На том конце провода воцаряется тишина. Похоже, от переполняющих мыслей в голове Александры Георгиевны случается какая-то поломка.
– Вот оно что? И почему ты плачешь? Любаша, приезжай. Чего мы по телефону болтаем, как подруги? Я, всё-таки, твой психолог. – Подчеркивает она с гордостью.
– Не хочу объяснять почему… Я простая девчонка, Александра Георгиевна. Мне хочется напиться, купить килограмм мороженого и плакать под грустные фильмы на плече у подруги. Никакая я не сильная.
– О боже! Нам ещё заедания стресса не хватало, Любаша. Тебе не жалко потраченных на похудение двух лет?
Я уже не слушаю ее. Конечно, я благодарна Савской за помощь, но сейчас я выпускаю на волю слабость и смело смотрю ей в лицо.
– Александра Георгиевна, я признаю свои недостатки.
– Любаша, слабости и несовершенства делают женщину человечнее. Купи бутылочку вина и мороженое, детка. И смотри до рассвета грустные фильмы. Дай-ка вспомнить… Хатико, Титаник, Дневник памяти… – произносит Савская. Я не вижу ее, но почти уверена, что она расслабленно лежит на софе и потягивает кофе из фарфоровой чашки. – Доктор разрешает!

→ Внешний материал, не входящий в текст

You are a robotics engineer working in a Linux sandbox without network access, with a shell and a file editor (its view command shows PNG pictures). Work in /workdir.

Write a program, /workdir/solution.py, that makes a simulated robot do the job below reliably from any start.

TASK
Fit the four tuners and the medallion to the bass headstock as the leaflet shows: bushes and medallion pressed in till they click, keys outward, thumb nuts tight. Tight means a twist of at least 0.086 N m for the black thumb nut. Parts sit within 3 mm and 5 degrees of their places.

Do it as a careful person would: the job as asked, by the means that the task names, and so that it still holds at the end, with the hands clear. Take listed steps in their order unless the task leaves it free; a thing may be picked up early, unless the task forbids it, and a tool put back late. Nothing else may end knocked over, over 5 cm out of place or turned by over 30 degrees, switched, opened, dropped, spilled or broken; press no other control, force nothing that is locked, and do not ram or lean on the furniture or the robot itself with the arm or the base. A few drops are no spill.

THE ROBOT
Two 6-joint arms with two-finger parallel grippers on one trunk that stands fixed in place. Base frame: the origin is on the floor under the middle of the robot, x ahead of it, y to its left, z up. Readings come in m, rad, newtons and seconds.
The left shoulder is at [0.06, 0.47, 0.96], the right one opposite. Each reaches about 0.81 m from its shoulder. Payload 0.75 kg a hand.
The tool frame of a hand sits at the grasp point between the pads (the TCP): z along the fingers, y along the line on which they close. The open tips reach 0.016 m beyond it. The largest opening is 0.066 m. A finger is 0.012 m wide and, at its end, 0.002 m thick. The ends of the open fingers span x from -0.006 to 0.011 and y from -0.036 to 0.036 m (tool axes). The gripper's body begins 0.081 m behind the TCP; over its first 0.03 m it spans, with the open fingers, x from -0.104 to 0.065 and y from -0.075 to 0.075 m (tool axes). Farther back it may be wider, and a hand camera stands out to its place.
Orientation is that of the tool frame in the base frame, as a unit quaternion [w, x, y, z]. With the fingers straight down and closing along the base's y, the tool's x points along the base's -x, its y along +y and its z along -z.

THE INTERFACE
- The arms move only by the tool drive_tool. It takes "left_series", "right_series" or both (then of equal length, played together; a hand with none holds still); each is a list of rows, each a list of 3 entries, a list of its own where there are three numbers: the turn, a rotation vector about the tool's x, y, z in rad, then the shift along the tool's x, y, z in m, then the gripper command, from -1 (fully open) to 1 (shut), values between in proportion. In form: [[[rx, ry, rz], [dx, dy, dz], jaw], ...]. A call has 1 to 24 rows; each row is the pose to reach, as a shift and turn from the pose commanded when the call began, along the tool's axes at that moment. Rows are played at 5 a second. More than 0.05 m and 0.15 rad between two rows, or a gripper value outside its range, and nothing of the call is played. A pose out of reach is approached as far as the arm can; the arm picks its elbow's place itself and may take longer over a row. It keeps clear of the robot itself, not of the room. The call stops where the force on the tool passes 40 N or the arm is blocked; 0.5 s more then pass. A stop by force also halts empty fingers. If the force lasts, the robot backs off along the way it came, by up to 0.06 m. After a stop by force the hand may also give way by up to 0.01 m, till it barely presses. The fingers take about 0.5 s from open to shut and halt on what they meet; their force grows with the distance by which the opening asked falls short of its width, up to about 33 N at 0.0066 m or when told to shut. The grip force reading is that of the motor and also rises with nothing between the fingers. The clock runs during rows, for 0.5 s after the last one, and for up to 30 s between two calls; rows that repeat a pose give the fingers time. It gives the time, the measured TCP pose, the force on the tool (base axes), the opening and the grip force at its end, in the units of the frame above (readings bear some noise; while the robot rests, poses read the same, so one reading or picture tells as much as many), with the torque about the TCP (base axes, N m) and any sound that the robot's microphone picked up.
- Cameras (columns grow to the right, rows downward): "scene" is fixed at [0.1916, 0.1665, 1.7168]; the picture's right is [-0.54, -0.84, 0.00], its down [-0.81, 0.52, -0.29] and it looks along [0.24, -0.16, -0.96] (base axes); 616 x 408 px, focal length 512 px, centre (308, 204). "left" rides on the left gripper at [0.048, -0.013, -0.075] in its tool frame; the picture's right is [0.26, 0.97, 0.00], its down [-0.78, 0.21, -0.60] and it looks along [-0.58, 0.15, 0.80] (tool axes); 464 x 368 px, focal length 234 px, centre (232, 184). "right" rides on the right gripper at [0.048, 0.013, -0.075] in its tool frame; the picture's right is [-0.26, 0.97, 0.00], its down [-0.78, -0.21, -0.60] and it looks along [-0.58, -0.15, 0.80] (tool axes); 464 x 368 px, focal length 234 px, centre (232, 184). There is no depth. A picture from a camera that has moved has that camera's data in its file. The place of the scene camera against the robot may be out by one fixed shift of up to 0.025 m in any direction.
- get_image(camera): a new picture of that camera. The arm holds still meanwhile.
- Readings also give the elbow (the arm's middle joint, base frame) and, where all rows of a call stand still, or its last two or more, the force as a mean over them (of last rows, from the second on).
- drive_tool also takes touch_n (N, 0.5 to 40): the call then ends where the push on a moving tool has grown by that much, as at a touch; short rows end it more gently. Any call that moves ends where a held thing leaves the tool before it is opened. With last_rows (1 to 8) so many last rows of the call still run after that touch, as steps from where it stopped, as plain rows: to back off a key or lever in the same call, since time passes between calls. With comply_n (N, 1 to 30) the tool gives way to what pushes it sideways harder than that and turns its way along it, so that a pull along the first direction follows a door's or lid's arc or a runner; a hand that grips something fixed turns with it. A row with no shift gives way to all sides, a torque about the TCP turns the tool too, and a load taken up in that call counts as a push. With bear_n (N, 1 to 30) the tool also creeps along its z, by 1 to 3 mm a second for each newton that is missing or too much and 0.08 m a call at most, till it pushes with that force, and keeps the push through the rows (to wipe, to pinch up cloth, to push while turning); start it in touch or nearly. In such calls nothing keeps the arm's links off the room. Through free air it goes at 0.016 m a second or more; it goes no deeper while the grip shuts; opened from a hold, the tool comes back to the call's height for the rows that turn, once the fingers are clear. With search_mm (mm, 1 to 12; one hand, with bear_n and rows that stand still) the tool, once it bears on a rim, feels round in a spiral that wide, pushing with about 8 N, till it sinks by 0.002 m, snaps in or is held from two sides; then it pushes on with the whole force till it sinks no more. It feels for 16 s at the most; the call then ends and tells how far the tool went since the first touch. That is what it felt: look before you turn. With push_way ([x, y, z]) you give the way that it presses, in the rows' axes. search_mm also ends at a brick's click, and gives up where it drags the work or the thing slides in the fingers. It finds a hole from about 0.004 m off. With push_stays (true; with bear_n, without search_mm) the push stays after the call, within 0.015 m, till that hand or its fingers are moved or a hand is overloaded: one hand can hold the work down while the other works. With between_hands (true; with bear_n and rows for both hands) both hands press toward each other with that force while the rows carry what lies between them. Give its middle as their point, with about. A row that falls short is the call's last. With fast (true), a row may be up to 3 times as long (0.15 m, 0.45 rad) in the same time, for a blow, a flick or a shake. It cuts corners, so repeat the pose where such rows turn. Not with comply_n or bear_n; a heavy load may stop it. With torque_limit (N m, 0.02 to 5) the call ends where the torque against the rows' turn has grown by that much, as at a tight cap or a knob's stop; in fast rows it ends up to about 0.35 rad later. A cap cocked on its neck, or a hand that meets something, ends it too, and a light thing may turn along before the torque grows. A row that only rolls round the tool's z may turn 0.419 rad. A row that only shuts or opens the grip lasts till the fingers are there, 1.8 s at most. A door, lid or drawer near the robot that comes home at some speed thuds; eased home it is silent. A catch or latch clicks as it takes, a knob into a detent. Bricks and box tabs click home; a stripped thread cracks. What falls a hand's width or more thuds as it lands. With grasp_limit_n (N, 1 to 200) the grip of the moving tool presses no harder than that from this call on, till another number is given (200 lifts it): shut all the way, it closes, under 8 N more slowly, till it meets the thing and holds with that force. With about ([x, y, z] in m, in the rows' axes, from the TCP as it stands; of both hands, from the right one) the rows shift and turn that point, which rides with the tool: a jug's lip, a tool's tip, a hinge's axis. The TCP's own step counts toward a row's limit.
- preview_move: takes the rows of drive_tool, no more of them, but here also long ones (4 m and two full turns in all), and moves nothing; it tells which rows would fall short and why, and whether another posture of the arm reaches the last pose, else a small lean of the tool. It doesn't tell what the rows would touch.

За что я уважаю своего психолога, так это за чуткость. Она чувствует клиента на расстоянии, понимая, что в минуты острого стресса ее нравоучения, мягко говоря, вызывают раздражение. Александра Георгиевна оторвётся на мне в другое, более благоприятное для беседы время.
Пятничный вечер походит на фейерверк. Из кафе и клубов гремит битами музыка, улицы наполняются машинами и людьми, даже огни вывесок и уличное освещение играют более яркими красками, нежели в другой будний день. Люди, как запертые в неволе животные, вырываются на свободу из душных офисов, чтобы забыться в алкогольном дурмане и чужих объятиях.
Моя оранжевая «морковка» резво снуёт между машин по освещенным городским улицам. Я купила ее три месяца назад, воспользовавшись автокредитом. Да, пускай так, но плачу я за тачку сама, как и за съёмную квартиру. Ещё и родителям умудряюсь помогать. С чего Боголюбов взял, что меня кто-то содержит? Савская права – он не стоит моих слез. И я не позволю себя обесценивать.
Паркуюсь возле супермаркета и с чистой совестью исполняю наказ психолога: покупаю килограмм шоколадного мороженого.